Viewmaster wrote:How about someone designing the motor control PLL using valves?
Albert.
Well, it could be done. If you wanted a vacuum-state version of the part of the 4046 so commonly used it would require about six 5965 or ECC88 valves, both of which are listed as for use in computers! The part of the 4046 used here is just four flip-flops and some output drivers.
This then feeds something like a EL34 or EL37 as the output device. One of the hardest things might be getting DC motors that run on a few hundred Volts!

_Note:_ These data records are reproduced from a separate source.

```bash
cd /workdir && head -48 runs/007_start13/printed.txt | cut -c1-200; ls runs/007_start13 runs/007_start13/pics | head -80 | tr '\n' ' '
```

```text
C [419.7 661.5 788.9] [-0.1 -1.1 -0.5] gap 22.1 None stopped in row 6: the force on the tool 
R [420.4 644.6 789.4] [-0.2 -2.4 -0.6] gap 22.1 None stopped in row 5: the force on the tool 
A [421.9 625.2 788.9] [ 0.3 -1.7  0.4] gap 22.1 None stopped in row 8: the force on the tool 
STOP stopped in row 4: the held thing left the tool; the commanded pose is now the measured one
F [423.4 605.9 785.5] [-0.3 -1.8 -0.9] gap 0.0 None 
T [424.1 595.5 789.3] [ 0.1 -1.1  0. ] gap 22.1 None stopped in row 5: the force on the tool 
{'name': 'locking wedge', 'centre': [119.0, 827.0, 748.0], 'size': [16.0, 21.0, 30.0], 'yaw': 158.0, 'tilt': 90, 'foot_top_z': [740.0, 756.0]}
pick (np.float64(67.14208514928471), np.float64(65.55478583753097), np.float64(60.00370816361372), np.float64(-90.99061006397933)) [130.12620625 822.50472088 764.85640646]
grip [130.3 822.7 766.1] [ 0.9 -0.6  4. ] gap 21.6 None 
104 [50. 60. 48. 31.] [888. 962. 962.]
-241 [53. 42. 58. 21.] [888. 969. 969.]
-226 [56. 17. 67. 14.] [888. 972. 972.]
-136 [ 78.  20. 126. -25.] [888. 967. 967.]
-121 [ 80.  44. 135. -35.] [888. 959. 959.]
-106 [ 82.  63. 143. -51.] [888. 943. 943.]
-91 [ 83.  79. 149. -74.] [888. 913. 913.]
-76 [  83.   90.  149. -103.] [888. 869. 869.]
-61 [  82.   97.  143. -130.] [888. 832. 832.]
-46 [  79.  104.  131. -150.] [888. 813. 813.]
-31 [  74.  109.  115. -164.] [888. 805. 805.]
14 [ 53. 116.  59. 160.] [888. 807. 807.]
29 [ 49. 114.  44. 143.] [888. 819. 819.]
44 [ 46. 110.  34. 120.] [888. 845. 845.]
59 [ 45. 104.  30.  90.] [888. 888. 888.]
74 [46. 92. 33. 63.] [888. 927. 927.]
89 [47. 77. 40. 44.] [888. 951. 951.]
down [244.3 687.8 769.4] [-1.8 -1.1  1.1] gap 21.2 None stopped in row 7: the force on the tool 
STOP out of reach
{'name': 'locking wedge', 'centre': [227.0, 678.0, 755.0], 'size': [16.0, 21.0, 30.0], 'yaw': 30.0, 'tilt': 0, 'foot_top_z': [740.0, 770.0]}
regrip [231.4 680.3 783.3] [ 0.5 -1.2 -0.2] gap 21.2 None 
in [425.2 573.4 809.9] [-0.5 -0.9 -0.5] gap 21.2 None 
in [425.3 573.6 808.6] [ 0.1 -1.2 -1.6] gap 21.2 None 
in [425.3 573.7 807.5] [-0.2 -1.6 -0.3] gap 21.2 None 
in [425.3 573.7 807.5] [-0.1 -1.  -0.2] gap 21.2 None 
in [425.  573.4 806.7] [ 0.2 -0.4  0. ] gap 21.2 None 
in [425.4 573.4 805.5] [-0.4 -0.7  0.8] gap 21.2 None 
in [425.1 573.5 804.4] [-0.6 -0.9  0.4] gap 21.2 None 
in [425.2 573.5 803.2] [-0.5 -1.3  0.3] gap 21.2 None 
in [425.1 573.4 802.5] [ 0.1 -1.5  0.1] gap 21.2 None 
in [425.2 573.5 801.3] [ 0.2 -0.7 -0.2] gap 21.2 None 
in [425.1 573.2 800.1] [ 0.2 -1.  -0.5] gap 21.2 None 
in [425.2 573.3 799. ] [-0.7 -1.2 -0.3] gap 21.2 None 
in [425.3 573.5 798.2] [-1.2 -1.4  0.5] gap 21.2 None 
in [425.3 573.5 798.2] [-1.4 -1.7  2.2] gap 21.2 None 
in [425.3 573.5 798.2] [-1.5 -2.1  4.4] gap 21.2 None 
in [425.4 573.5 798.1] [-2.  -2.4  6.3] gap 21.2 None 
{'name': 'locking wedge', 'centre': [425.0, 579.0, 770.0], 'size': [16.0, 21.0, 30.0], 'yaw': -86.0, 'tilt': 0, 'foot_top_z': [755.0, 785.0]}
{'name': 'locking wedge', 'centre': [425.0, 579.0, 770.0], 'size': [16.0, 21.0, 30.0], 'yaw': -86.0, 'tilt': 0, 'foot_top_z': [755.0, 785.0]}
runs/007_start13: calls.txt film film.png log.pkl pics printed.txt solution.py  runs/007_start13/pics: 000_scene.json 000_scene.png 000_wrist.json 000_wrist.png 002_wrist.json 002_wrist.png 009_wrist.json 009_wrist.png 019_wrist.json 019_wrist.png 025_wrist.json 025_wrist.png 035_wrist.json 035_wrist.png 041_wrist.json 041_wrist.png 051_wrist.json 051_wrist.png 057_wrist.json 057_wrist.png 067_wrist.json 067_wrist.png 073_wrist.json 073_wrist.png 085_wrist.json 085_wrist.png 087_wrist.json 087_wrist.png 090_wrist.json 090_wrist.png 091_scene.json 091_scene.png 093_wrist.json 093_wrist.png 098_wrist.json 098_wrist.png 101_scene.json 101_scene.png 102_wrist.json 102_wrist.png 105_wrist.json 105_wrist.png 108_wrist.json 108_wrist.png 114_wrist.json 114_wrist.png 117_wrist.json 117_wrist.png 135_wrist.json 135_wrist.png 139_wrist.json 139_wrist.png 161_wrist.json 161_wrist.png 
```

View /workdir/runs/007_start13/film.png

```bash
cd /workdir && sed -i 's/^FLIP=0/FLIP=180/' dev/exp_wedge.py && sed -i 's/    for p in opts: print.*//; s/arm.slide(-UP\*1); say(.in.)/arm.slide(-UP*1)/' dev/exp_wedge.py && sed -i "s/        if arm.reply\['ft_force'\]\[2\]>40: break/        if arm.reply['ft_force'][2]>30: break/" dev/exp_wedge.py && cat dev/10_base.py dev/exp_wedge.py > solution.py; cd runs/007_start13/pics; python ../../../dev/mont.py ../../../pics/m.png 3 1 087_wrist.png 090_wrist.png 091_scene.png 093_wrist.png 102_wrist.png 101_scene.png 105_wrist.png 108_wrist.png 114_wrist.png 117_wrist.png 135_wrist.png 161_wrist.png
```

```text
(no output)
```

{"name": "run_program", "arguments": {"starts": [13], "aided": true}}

I agree, LEDs would be a no-no. A large bulbous Neon please! Attached pic is about the best I can find at the moment.
Steve A.
When it comes to tube computing the two most famous are the 'Colossus' at Bletchly Park, and the Eniac in the US.
Colossus was the size of a living room and weighed about one tonne. Its 2,400 valves replicated the pattern of an encrypted Lorenz message as electrical signals. This breakthrough in computing remained a secret for many years, to the extent that two Americans took the credit for inventing the computer in 1945.
By today's standards for electronic computers the ENIAC was a grotesque monster. Its thirty separate units, plus power supply and forced-air cooling, weighed over thirty tons. Its 19,000 vacuum tubes, 1,500 relays, and hundreds of thousands of resistors, capacitors, and inductors consumed almost 200 kilowatts of electrical power.
Now run that lot off your laptop battery!
...just as a bit of trivia, I did some number-crunching and the battery in my laptop would power Eniac for 250 micro-seconds!!!!